A la mort de leur père passionné de chasse aux fauves, Guillaume, officier de police, propose à son demi-frère Armand, un laissé pour compte, de prendre en gérance le bowling qu’il a hérité de leur père et d’habiter l’appartement paternel situé dans le même immeuble. Armand refuse d’abord puis accepte. Il tente bientôt de modifier les habitudes du lieu en organisant des soirées réservées aux femmes et en tentant d’écarter les chasseurs amis de son père qui en ont fait leur lieu favori.
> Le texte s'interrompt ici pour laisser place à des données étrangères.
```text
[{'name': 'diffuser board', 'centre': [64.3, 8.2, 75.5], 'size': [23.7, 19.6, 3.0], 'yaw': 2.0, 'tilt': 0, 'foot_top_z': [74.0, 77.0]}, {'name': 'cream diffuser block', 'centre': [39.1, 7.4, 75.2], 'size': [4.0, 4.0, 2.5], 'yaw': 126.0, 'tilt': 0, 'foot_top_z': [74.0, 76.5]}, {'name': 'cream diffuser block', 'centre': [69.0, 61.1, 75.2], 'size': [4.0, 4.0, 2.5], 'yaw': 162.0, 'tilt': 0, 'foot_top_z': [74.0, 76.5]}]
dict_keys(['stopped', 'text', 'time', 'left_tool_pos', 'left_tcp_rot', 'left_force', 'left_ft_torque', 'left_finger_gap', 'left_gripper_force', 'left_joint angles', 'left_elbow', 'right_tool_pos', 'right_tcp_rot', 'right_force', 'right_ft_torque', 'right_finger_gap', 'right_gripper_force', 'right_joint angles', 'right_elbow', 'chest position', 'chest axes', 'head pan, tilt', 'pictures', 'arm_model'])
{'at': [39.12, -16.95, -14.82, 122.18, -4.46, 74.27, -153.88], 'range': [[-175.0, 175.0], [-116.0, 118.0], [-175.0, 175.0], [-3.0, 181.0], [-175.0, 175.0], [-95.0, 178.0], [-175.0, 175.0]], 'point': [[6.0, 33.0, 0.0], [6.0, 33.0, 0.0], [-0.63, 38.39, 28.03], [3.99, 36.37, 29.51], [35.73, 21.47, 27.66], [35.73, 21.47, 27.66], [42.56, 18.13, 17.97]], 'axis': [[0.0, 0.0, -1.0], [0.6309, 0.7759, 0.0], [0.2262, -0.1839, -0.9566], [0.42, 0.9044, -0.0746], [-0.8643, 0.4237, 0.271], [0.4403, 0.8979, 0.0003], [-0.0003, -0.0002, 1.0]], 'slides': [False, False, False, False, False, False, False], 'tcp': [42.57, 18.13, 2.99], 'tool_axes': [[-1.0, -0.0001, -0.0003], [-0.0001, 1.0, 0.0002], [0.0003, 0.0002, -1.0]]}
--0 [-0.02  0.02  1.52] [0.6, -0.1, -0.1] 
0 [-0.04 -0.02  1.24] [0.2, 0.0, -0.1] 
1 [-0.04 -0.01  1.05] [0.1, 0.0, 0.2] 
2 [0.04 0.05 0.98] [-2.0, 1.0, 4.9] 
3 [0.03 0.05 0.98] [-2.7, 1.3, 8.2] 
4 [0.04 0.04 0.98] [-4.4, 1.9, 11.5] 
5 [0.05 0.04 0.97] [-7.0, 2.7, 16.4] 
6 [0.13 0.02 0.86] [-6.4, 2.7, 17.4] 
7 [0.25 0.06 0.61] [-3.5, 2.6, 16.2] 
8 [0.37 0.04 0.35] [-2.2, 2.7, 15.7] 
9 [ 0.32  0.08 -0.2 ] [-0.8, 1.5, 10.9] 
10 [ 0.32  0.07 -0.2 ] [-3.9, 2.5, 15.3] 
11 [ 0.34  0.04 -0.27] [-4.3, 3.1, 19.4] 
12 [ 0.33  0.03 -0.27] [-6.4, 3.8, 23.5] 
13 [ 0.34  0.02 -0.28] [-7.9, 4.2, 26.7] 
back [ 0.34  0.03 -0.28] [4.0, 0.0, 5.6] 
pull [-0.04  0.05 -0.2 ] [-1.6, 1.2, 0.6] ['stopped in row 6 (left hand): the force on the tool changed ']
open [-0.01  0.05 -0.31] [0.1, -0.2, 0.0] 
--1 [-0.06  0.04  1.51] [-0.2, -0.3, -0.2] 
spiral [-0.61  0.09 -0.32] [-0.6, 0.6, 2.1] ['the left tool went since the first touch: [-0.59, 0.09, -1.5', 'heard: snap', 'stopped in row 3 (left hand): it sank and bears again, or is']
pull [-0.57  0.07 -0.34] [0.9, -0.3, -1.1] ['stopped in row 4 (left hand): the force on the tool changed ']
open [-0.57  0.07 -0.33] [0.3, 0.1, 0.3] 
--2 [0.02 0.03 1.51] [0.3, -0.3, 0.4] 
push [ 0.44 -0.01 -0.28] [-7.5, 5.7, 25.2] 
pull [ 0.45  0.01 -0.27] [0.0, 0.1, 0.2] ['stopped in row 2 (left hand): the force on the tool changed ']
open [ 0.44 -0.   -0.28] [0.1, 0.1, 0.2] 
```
Au tiers du film, on assiste à une scène de violence sexuelle insoutenable, quand Armand attire chez lui une des clientes du bowling pour une baise qui se termine en massacre, après quoi le meurtrier enveloppe soigneusement le cadavre nu dans une bâche pour l’emmener dans sa camionnette dans la nuit… Le lendemain Guillaume est averti de la découverte du cadavre d’une autre jeune femme nue, et l’enquête commence…
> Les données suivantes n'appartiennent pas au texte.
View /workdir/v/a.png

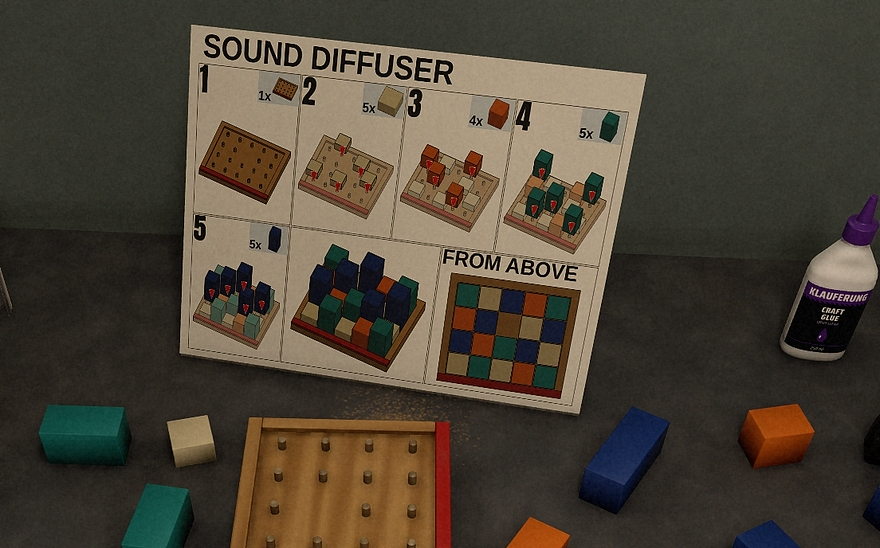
Cette scène hyper violente est pourtant la seule intéressante – son côté insoutenable suggère la possibilité d’une lecture critique de la violence masculine : c’est tellement affreux qu’il semble impossible que quiconque puisse y prendre du plaisir ; de plus, on a vu la jeune femme victime dans le bowling puis dans l’ascenseur, où elle s’interroge sur sa facilité à suivre un homme qu’elle ne connaît pas, réflexion tragiquement prémonitoire qui donne au personnage un semblant d’humanité, mais cette ligne ne sera pas poursuivie : par la suite le récit bascule complètement du côté des deux frères et les femmes ne sont plus que des cadavres.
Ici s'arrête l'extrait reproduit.